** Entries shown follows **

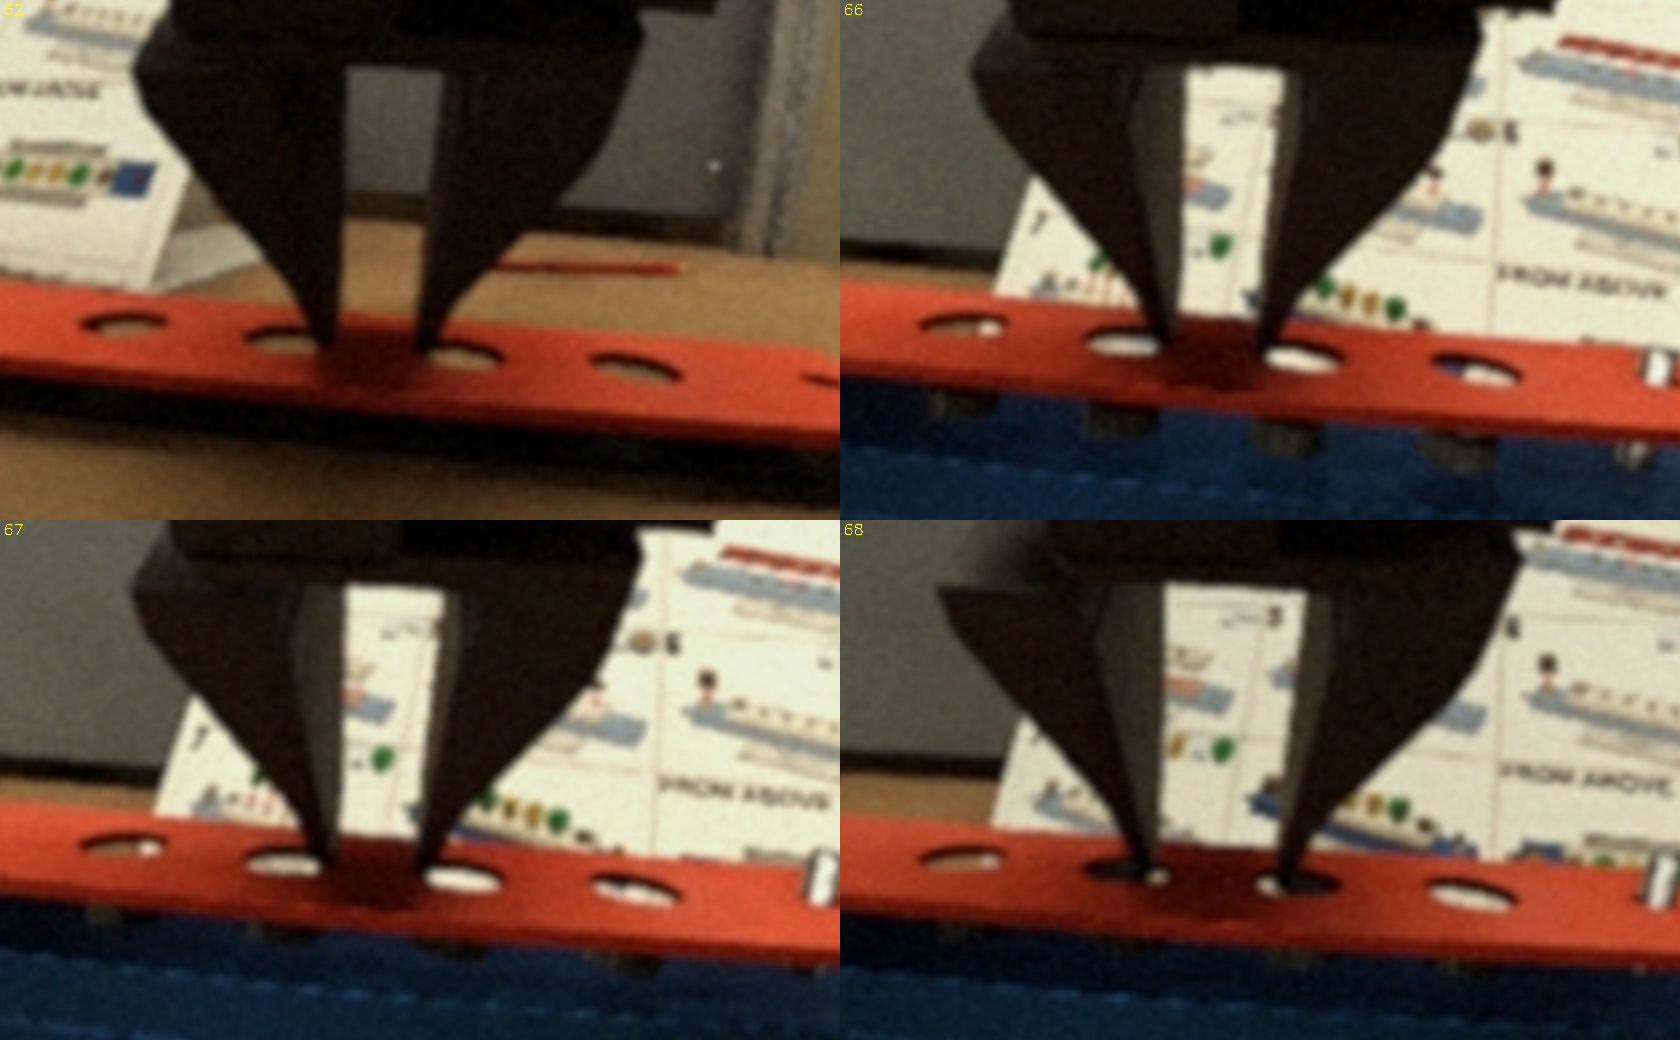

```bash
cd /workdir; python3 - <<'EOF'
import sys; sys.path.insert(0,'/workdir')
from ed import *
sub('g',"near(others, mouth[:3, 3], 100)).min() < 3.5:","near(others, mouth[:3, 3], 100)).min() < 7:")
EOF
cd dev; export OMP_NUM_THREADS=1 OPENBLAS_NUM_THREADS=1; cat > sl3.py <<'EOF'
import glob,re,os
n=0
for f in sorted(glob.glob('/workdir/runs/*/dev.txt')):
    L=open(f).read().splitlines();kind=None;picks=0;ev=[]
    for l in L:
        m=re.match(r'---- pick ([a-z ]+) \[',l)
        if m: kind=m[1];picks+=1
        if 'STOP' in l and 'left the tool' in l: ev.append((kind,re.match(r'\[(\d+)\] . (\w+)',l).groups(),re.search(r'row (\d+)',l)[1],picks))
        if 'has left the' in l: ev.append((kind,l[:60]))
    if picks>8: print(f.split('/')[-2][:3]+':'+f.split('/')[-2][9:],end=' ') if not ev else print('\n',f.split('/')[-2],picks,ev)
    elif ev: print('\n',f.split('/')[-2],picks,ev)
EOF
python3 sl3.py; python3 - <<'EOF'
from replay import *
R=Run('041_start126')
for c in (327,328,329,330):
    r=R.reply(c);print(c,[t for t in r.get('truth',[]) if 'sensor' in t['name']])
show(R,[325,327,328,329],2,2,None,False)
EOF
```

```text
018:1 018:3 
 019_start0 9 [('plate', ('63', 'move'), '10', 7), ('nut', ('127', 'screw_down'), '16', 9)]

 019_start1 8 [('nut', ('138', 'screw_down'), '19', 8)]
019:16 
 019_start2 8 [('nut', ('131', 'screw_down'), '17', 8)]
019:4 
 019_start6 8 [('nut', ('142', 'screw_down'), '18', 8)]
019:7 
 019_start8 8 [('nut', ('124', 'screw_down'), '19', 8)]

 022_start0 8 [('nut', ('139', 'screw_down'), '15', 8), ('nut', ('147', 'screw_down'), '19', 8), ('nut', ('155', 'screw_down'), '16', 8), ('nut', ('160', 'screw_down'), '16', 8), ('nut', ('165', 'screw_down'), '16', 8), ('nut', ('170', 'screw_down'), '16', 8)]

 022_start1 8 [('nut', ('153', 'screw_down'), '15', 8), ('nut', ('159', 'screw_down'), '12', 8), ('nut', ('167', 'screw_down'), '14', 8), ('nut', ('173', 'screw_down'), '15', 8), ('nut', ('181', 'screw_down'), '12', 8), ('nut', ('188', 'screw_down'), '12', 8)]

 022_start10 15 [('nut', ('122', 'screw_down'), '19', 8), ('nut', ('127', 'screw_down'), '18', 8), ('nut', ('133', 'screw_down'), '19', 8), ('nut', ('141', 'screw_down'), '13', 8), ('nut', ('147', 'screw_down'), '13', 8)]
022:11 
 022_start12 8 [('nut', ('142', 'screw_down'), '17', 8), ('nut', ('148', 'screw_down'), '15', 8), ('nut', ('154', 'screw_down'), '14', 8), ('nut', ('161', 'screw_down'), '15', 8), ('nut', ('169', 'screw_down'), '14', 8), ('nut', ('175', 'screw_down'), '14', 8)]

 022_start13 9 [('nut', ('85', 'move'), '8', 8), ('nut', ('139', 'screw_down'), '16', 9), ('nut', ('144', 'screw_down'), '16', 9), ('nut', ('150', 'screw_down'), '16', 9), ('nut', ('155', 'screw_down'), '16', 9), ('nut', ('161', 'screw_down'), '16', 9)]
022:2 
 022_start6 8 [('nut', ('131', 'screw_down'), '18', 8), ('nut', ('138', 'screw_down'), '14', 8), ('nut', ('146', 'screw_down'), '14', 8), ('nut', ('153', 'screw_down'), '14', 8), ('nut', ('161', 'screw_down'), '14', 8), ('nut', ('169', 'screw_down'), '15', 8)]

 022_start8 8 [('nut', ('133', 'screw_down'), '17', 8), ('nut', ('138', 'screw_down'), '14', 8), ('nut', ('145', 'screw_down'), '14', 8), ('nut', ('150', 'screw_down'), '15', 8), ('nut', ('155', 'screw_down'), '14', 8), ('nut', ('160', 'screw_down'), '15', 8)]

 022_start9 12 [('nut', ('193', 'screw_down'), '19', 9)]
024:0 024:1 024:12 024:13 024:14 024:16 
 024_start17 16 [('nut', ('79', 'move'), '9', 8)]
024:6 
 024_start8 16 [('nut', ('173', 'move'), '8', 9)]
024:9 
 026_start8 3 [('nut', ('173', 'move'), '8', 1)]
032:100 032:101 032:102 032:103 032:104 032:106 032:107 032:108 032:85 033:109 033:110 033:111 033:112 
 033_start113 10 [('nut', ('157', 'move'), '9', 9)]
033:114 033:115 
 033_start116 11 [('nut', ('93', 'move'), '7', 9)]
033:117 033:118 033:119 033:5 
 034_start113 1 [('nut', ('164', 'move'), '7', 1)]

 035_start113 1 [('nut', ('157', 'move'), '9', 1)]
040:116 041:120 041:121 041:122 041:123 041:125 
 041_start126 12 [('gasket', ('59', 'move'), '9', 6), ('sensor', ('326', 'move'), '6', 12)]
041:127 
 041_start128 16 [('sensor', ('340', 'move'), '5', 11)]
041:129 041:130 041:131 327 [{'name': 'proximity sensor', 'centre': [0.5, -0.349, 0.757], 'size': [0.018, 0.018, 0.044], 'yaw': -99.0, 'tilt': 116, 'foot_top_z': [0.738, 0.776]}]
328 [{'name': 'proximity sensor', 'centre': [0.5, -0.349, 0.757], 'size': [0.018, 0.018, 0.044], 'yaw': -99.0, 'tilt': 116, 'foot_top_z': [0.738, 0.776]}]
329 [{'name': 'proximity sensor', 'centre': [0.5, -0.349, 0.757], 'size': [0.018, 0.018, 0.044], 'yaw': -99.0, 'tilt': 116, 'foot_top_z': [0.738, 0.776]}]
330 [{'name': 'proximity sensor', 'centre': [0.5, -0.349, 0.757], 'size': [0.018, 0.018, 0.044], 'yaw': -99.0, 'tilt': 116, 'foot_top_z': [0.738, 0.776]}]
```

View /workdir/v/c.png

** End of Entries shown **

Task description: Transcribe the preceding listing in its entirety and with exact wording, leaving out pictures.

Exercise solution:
```bash
cd /workdir; python3 - <<'EOF'
import sys; sys.path.insert(0,'/workdir')
from ed import *
sub('g',"near(others, mouth[:3, 3], 100)).min() < 3.5:","near(others, mouth[:3, 3], 100)).min() < 7:")
EOF
cd dev; export OMP_NUM_THREADS=1 OPENBLAS_NUM_THREADS=1; cat > sl3.py <<'EOF'
import glob,re,os
n=0
for f in sorted(glob.glob('/workdir/runs/*/dev.txt')):
    L=open(f).read().splitlines();kind=None;picks=0;ev=[]
    for l in L:
        m=re.match(r'---- pick ([a-z ]+) \[',l)
        if m: kind=m[1];picks+=1
        if 'STOP' in l and 'left the tool' in l: ev.append((kind,re.match(r'\[(\d+)\] . (\w+)',l).groups(),re.search(r'row (\d+)',l)[1],picks))
        if 'has left the' in l: ev.append((kind,l[:60]))
    if picks>8: print(f.split('/')[-2][:3]+':'+f.split('/')[-2][9:],end=' ') if not ev else print('\n',f.split('/')[-2],picks,ev)
    elif ev: print('\n',f.split('/')[-2],picks,ev)
EOF
python3 sl3.py; python3 - <<'EOF'
from replay import *
R=Run('041_start126')
for c in (327,328,329,330):
    r=R.reply(c);print(c,[t for t in r.get('truth',[]) if 'sensor' in t['name']])
show(R,[325,327,328,329],2,2,None,False)
EOF
```

```text
018:1 018:3 
 019_start0 9 [('plate', ('63', 'move'), '10', 7), ('nut', ('127', 'screw_down'), '16', 9)]

 019_start1 8 [('nut', ('138', 'screw_down'), '19', 8)]
019:16 
 019_start2 8 [('nut', ('131', 'screw_down'), '17', 8)]
019:4 
 019_start6 8 [('nut', ('142', 'screw_down'), '18', 8)]
019:7 
 019_start8 8 [('nut', ('124', 'screw_down'), '19', 8)]

 022_start0 8 [('nut', ('139', 'screw_down'), '15', 8), ('nut', ('147', 'screw_down'), '19', 8), ('nut', ('155', 'screw_down'), '16', 8), ('nut', ('160', 'screw_down'), '16', 8), ('nut', ('165', 'screw_down'), '16', 8), ('nut', ('170', 'screw_down'), '16', 8)]

 022_start1 8 [('nut', ('153', 'screw_down'), '15', 8), ('nut', ('159', 'screw_down'), '12', 8), ('nut', ('167', 'screw_down'), '14', 8), ('nut', ('173', 'screw_down'), '15', 8), ('nut', ('181', 'screw_down'), '12', 8), ('nut', ('188', 'screw_down'), '12', 8)]

 022_start10 15 [('nut', ('122', 'screw_down'), '19', 8), ('nut', ('127', 'screw_down'), '18', 8), ('nut', ('133', 'screw_down'), '19', 8), ('nut', ('141', 'screw_down'), '13', 8), ('nut', ('147', 'screw_down'), '13', 8)]
022:11 
 022_start12 8 [('nut', ('142', 'screw_down'), '17', 8), ('nut', ('148', 'screw_down'), '15', 8), ('nut', ('154', 'screw_down'), '14', 8), ('nut', ('161', 'screw_down'), '15', 8), ('nut', ('169', 'screw_down'), '14', 8), ('nut', ('175', 'screw_down'), '14', 8)]

 022_start13 9 [('nut', ('85', 'move'), '8', 8), ('nut', ('139', 'screw_down'), '16', 9), ('nut', ('144', 'screw_down'), '16', 9), ('nut', ('150', 'screw_down'), '16', 9), ('nut', ('155', 'screw_down'), '16', 9), ('nut', ('161', 'screw_down'), '16', 9)]
022:2 
 022_start6 8 [('nut', ('131', 'screw_down'), '18', 8), ('nut', ('138', 'screw_down'), '14', 8), ('nut', ('146', 'screw_down'), '14', 8), ('nut', ('153', 'screw_down'), '14', 8), ('nut', ('161', 'screw_down'), '14', 8), ('nut', ('169', 'screw_down'), '15', 8)]

 022_start8 8 [('nut', ('133', 'screw_down'), '17', 8), ('nut', ('138', 'screw_down'), '14', 8), ('nut', ('145', 'screw_down'), '14', 8), ('nut', ('150', 'screw_down'), '15', 8), ('nut', ('155', 'screw_down'), '14', 8), ('nut', ('160', 'screw_down'), '15', 8)]

 022_start9 12 [('nut', ('193', 'screw_down'), '19', 9)]
024:0 024:1 024:12 024:13 024:14 024:16 
 024_start17 16 [('nut', ('79', 'move'), '9', 8)]
024:6 
 024_start8 16 [('nut', ('173', 'move'), '8', 9)]
024:9 
 026_start8 3 [('nut', ('173', 'move'), '8', 1)]
032:100 032:101 032:102 032:103 032:104 032:106 032:107 032:108 032:85 033:109 033:110 033:111 033:112 
 033_start113 10 [('nut', ('157', 'move'), '9', 9)]
033:114 033:115 
 033_start116 11 [('nut', ('93', 'move'), '7', 9)]
033:117 033:118 033:119 033:5 
 034_start113 1 [('nut', ('164', 'move'), '7', 1)]

 035_start113 1 [('nut', ('157', 'move'), '9', 1)]
040:116 041:120 041:121 041:122 041:123 041:125 
 041_start126 12 [('gasket', ('59', 'move'), '9', 6), ('sensor', ('326', 'move'), '6', 12)]
041:127 
 041_start128 16 [('sensor', ('340', 'move'), '5', 11)]
041:129 041:130 041:131 327 [{'name': 'proximity sensor', 'centre': [0.5, -0.349, 0.757], 'size': [0.018, 0.018, 0.044], 'yaw': -99.0, 'tilt': 116, 'foot_top_z': [0.738, 0.776]}]
328 [{'name': 'proximity sensor', 'centre': [0.5, -0.349, 0.757], 'size': [0.018, 0.018, 0.044], 'yaw': -99.0, 'tilt': 116, 'foot_top_z': [0.738, 0.776]}]
329 [{'name': 'proximity sensor', 'centre': [0.5, -0.349, 0.757], 'size': [0.018, 0.018, 0.044], 'yaw': -99.0, 'tilt': 116, 'foot_top_z': [0.738, 0.776]}]
330 [{'name': 'proximity sensor', 'centre': [0.5, -0.349, 0.757], 'size': [0.018, 0.018, 0.044], 'yaw': -99.0, 'tilt': 116, 'foot_top_z': [0.738, 0.776]}]
```

View /workdir/v/c.png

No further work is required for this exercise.